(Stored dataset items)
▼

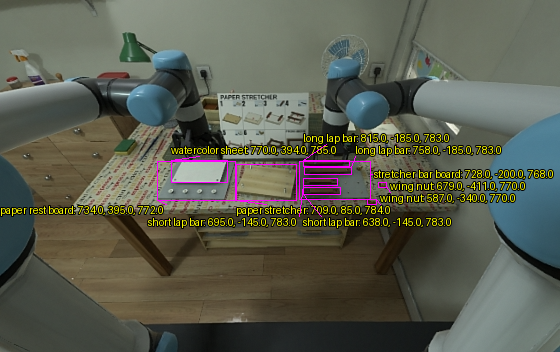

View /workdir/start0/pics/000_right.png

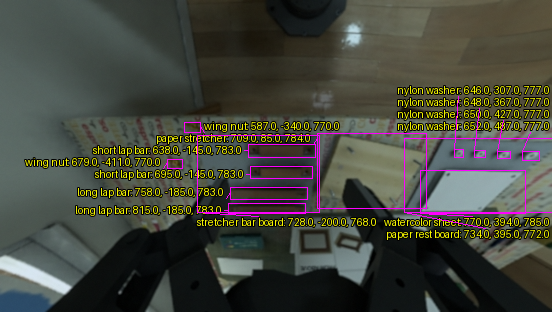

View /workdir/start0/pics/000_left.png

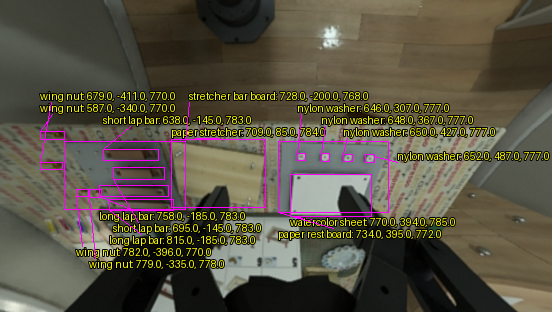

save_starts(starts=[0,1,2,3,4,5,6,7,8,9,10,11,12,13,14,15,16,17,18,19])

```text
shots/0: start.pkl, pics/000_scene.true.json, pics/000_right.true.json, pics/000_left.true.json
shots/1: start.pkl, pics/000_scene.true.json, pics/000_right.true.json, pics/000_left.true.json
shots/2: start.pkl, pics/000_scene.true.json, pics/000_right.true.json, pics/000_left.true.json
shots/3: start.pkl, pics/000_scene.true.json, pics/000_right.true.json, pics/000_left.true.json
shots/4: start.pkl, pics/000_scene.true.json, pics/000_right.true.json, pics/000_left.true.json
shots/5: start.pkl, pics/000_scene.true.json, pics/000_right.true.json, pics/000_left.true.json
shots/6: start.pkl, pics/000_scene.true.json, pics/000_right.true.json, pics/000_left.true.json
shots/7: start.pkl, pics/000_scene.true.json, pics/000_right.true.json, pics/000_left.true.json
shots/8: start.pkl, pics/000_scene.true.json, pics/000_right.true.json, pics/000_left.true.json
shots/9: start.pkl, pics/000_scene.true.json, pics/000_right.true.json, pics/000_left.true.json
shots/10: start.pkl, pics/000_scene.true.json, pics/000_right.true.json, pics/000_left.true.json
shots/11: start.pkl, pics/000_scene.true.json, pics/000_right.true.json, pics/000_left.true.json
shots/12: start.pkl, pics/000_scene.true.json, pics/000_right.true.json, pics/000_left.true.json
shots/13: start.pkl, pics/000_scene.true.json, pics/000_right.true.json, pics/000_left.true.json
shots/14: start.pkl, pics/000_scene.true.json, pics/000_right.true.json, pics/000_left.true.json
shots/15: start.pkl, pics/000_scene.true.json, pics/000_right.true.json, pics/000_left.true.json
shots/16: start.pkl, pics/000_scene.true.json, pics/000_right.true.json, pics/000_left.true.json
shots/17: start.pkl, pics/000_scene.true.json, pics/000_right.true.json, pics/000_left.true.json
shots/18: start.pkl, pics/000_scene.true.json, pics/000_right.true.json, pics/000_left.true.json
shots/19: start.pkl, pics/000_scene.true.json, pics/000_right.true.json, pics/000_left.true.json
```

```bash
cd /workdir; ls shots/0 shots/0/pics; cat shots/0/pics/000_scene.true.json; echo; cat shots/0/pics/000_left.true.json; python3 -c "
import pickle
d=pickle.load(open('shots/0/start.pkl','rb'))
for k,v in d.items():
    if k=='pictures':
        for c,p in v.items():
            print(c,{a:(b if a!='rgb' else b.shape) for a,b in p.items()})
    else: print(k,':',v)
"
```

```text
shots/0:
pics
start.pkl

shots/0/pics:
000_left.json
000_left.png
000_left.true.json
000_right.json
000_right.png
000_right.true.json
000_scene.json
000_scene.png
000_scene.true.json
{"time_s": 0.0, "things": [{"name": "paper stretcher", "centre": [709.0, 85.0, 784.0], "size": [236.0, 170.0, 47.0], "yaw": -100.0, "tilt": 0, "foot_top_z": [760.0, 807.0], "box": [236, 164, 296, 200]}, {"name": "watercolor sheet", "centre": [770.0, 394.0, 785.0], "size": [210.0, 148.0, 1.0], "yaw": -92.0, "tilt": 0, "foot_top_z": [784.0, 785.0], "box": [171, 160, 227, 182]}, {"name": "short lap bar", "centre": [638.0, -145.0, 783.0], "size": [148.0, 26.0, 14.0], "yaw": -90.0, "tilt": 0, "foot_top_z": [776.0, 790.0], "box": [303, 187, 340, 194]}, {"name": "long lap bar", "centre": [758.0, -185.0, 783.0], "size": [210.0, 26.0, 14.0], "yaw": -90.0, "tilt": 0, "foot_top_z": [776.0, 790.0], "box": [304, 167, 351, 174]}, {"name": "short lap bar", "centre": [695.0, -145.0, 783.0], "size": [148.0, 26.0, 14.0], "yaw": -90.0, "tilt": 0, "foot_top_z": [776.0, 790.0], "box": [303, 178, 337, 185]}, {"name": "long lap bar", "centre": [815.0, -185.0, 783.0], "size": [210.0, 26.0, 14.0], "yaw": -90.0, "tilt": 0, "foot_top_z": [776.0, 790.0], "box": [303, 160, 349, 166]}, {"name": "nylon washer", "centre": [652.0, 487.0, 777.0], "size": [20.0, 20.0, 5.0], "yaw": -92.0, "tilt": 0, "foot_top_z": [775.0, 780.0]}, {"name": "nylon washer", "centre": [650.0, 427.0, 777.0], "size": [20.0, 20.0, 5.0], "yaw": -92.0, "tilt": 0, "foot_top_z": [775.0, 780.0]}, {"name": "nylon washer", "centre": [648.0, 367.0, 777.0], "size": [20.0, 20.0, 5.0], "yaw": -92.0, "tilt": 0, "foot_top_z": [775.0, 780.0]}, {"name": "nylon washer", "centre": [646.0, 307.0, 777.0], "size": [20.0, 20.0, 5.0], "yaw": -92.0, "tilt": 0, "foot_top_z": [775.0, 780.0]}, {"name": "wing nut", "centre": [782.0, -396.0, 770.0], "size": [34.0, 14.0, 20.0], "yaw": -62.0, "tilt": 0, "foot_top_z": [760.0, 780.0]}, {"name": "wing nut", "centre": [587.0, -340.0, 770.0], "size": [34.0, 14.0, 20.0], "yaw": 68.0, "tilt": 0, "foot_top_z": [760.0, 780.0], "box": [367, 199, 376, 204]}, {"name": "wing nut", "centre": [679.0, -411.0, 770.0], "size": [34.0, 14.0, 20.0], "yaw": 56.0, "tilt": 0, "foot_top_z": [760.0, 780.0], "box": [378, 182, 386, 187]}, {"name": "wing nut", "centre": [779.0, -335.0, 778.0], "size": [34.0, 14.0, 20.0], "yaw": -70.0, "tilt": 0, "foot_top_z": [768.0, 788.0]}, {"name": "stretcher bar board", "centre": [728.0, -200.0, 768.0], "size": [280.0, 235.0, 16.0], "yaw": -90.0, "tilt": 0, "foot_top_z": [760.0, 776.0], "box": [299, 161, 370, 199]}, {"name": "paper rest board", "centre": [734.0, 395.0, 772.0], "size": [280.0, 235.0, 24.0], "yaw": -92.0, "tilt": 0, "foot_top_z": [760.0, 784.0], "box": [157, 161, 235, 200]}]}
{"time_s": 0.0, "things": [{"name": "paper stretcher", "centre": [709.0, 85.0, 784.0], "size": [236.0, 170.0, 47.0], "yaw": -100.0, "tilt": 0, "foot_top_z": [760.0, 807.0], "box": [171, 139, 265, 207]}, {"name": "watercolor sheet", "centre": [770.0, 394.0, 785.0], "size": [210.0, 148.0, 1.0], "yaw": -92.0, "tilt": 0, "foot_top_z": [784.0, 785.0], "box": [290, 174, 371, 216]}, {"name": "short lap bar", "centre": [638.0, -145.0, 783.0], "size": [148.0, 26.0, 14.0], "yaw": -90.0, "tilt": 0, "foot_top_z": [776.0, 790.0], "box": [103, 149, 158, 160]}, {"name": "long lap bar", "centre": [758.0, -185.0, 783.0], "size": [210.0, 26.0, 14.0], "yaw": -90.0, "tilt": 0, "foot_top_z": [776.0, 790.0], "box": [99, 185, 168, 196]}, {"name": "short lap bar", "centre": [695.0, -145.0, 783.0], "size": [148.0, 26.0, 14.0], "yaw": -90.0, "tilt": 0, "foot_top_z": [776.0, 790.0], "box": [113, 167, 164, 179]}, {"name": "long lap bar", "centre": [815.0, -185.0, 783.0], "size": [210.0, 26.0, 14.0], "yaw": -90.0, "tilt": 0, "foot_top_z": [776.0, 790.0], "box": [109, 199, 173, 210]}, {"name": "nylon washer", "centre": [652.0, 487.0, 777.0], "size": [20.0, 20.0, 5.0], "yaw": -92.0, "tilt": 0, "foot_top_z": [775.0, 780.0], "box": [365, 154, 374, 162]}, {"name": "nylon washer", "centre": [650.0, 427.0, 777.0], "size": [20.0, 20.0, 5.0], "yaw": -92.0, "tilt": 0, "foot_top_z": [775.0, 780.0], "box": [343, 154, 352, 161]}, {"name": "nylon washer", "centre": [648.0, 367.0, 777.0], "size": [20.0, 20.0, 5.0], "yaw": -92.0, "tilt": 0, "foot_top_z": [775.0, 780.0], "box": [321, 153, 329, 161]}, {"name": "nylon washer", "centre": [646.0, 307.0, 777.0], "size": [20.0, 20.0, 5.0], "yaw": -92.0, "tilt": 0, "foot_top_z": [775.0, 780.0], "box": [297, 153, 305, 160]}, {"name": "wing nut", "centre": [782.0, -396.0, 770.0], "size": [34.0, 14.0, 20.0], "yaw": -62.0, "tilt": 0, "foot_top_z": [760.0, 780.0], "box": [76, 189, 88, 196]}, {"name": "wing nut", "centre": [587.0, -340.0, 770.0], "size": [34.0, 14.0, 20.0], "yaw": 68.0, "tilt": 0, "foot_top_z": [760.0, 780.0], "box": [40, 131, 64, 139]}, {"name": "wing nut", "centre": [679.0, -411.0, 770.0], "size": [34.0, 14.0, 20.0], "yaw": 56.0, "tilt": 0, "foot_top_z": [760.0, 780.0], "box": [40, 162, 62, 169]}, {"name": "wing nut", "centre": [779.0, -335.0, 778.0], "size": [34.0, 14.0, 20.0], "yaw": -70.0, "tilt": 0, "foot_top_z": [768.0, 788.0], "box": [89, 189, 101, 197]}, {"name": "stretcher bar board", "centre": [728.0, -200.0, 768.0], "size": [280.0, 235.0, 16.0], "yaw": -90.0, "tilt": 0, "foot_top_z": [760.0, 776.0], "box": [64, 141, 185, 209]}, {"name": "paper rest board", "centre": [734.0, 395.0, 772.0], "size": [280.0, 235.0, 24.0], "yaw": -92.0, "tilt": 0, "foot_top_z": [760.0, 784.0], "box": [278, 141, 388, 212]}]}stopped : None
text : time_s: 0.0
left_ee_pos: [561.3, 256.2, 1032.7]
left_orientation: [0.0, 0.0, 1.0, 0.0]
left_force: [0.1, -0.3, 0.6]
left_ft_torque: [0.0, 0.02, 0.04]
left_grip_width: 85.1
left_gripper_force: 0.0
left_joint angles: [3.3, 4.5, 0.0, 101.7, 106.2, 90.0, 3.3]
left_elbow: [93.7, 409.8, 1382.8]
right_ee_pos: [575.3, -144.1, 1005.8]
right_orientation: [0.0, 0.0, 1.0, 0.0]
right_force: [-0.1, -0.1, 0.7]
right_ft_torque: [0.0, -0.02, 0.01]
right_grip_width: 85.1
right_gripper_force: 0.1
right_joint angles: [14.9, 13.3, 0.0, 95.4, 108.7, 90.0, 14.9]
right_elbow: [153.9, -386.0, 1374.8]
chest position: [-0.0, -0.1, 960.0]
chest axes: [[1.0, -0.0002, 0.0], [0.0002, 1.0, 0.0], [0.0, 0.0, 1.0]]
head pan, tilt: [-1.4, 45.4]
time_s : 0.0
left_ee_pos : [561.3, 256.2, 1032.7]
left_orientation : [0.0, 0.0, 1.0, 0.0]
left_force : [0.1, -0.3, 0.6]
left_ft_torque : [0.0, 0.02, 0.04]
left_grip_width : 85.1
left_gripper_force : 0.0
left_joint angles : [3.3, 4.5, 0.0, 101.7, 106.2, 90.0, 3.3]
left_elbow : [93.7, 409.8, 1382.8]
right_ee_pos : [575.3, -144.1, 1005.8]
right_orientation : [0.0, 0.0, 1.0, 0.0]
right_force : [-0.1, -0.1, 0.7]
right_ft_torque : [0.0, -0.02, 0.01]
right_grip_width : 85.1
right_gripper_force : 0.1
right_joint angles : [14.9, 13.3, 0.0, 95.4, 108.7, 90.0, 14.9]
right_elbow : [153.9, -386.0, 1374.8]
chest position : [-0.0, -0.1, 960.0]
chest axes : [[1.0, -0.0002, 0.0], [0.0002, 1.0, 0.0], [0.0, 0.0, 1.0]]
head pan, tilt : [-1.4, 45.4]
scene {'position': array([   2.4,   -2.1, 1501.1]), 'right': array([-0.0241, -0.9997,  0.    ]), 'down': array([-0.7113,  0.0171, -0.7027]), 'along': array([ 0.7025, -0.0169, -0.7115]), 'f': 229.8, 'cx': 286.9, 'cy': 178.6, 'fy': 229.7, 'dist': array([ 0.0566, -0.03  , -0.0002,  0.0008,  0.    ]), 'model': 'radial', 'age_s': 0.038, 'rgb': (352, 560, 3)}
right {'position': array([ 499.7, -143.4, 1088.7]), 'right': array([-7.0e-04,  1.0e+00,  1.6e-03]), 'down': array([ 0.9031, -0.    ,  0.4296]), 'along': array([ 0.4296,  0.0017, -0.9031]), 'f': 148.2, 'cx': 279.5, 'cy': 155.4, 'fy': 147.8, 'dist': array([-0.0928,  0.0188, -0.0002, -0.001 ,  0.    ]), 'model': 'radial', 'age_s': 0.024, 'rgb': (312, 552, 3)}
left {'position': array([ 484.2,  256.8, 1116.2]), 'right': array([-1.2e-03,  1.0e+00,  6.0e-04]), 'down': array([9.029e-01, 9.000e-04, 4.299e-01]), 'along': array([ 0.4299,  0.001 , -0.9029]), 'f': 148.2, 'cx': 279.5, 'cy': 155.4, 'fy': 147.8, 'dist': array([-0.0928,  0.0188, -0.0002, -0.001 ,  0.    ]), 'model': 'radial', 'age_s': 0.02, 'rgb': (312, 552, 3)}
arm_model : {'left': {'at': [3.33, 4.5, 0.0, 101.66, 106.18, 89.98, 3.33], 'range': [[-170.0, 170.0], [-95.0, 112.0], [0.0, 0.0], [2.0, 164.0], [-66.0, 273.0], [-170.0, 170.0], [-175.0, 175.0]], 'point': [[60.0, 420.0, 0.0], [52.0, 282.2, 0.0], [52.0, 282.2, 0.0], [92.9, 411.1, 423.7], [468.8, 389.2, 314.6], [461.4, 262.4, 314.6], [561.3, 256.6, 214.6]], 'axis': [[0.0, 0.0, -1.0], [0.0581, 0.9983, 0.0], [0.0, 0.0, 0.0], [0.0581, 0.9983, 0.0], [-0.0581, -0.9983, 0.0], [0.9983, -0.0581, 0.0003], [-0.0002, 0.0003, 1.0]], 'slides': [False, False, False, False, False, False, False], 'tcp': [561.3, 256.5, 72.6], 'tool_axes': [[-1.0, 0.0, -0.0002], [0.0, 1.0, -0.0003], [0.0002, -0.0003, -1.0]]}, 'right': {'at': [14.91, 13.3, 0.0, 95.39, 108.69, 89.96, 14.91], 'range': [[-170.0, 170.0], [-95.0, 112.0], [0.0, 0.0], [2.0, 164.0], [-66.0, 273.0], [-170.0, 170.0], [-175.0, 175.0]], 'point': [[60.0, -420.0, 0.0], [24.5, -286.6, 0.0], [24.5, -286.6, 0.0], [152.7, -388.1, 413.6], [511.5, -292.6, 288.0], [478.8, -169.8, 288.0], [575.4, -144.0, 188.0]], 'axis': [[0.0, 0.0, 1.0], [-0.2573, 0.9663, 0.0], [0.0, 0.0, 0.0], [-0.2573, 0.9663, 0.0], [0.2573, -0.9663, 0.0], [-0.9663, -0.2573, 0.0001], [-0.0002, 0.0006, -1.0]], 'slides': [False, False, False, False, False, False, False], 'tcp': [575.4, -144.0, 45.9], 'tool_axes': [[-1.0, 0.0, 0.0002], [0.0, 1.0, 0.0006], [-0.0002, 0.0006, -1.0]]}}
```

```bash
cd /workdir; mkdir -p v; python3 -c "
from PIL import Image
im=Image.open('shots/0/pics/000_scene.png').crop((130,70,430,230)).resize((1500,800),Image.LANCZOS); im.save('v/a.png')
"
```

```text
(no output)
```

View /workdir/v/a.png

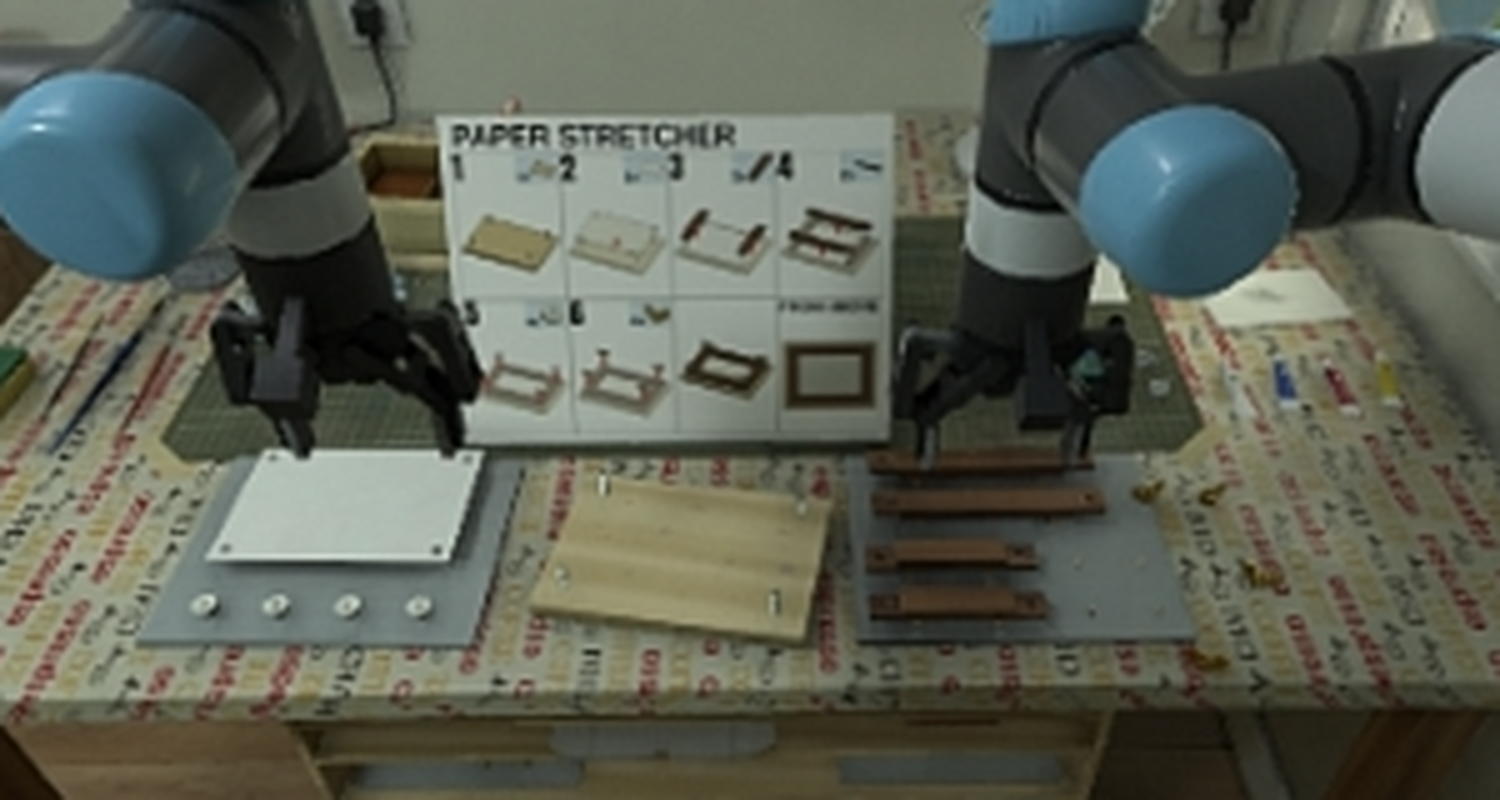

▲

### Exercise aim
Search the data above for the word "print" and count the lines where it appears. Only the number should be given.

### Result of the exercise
2